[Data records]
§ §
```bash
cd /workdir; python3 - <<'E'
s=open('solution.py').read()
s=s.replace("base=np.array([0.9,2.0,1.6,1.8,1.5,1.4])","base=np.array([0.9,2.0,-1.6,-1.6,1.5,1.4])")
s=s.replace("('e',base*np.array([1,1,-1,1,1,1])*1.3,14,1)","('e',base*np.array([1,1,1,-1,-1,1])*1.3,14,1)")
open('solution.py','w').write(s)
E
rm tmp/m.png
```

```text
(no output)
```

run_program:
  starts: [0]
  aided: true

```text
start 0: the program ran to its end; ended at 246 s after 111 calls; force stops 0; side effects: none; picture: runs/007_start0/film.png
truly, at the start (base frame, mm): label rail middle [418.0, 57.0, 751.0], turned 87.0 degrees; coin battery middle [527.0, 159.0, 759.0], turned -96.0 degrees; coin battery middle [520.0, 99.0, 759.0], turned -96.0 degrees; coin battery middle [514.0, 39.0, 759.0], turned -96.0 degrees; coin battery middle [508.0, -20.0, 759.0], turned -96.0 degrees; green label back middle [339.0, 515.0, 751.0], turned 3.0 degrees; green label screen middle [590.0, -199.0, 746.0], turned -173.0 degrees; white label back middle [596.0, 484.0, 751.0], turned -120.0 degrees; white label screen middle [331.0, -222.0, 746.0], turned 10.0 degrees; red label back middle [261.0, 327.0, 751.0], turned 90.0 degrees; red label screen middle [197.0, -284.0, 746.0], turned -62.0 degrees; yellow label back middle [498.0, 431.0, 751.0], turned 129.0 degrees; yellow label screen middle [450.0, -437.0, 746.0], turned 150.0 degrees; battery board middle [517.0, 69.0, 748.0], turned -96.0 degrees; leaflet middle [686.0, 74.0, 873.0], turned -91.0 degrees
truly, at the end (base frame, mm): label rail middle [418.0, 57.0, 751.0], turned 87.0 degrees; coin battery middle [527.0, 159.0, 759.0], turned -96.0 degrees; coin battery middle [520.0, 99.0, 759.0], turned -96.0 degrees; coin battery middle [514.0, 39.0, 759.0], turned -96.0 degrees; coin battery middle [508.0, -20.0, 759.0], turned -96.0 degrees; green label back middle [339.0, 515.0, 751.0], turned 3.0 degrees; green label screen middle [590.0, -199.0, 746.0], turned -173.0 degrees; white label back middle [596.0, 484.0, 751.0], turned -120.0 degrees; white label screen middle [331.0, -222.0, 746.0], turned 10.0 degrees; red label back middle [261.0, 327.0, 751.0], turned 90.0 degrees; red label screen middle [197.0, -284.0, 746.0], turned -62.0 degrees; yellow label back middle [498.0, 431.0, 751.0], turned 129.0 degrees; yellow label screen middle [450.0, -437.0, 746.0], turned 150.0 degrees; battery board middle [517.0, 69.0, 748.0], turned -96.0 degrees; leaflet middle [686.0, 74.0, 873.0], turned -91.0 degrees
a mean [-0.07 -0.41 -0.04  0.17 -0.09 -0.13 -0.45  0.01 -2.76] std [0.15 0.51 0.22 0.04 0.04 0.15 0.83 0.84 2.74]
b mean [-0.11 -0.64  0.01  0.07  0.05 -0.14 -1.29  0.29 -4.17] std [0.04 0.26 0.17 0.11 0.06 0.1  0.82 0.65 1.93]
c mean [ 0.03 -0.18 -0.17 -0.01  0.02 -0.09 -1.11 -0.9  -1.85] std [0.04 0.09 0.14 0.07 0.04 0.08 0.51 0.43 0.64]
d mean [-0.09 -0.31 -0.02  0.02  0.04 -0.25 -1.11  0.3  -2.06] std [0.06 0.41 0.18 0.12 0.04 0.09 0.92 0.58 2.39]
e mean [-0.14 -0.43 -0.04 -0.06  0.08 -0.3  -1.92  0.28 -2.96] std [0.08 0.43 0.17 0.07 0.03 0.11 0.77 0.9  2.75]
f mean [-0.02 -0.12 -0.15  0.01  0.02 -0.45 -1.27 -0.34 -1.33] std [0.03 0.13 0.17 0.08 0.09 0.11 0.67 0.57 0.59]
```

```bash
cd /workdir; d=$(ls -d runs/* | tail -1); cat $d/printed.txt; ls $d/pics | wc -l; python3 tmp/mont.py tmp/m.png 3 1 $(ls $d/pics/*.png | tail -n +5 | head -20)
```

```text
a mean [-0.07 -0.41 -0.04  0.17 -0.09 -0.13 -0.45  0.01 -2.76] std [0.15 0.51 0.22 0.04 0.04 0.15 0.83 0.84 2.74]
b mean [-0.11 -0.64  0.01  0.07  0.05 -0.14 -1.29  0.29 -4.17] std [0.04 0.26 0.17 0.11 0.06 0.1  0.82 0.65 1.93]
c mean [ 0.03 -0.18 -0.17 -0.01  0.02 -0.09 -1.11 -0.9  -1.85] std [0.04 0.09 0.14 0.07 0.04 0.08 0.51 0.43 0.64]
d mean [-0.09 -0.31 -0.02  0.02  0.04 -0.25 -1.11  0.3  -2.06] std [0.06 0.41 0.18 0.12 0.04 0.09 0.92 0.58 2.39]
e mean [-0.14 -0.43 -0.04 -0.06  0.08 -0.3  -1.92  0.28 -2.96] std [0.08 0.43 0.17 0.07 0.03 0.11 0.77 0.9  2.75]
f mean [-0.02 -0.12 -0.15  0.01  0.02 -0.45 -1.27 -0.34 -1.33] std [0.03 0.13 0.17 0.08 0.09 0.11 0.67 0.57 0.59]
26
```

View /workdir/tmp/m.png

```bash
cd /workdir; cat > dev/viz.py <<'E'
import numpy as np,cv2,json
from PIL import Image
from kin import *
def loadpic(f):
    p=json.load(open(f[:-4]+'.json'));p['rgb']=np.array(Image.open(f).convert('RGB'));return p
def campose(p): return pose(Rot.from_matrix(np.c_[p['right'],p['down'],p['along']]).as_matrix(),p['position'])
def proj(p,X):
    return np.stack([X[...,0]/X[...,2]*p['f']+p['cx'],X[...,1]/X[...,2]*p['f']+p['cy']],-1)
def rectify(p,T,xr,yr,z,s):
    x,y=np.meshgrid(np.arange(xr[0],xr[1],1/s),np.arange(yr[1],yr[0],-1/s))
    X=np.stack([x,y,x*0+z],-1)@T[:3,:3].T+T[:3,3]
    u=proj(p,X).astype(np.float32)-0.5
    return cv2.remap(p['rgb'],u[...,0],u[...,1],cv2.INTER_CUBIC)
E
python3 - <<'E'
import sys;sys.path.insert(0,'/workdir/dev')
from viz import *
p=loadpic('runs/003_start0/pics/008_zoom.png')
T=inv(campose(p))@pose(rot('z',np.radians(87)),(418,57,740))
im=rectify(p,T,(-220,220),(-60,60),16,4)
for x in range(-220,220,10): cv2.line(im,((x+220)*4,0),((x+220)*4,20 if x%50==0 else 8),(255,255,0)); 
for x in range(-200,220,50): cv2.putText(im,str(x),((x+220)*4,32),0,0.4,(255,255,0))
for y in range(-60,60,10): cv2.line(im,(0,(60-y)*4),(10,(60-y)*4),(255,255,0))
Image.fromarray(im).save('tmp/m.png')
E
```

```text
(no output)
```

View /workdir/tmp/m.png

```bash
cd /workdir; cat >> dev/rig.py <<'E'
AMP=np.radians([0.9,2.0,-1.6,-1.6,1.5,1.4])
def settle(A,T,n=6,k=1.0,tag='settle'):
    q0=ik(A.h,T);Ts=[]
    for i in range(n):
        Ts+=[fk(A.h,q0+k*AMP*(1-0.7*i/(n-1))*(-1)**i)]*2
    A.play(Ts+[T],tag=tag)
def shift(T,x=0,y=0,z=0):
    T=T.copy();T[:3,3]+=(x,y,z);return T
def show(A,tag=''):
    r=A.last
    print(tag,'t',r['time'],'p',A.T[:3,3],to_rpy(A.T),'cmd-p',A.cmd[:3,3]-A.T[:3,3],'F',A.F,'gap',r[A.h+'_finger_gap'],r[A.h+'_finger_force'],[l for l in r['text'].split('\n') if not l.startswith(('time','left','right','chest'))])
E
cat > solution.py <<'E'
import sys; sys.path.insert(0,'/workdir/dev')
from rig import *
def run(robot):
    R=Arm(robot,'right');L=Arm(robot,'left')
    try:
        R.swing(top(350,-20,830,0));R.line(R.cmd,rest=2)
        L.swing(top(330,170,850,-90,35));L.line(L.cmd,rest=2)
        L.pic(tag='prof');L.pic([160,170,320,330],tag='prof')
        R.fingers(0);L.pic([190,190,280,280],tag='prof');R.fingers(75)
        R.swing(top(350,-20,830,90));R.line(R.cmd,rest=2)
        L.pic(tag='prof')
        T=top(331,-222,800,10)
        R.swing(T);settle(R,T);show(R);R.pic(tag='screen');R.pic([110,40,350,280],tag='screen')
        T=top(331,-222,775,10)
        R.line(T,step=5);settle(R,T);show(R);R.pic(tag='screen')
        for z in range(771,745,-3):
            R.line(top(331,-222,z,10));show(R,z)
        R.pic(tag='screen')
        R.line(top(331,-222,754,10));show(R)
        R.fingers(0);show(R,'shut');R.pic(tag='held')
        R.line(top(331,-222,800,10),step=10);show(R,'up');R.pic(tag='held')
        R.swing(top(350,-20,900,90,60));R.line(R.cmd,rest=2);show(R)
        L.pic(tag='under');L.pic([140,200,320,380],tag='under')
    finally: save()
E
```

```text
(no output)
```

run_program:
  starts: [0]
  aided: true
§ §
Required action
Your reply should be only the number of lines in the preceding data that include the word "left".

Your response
2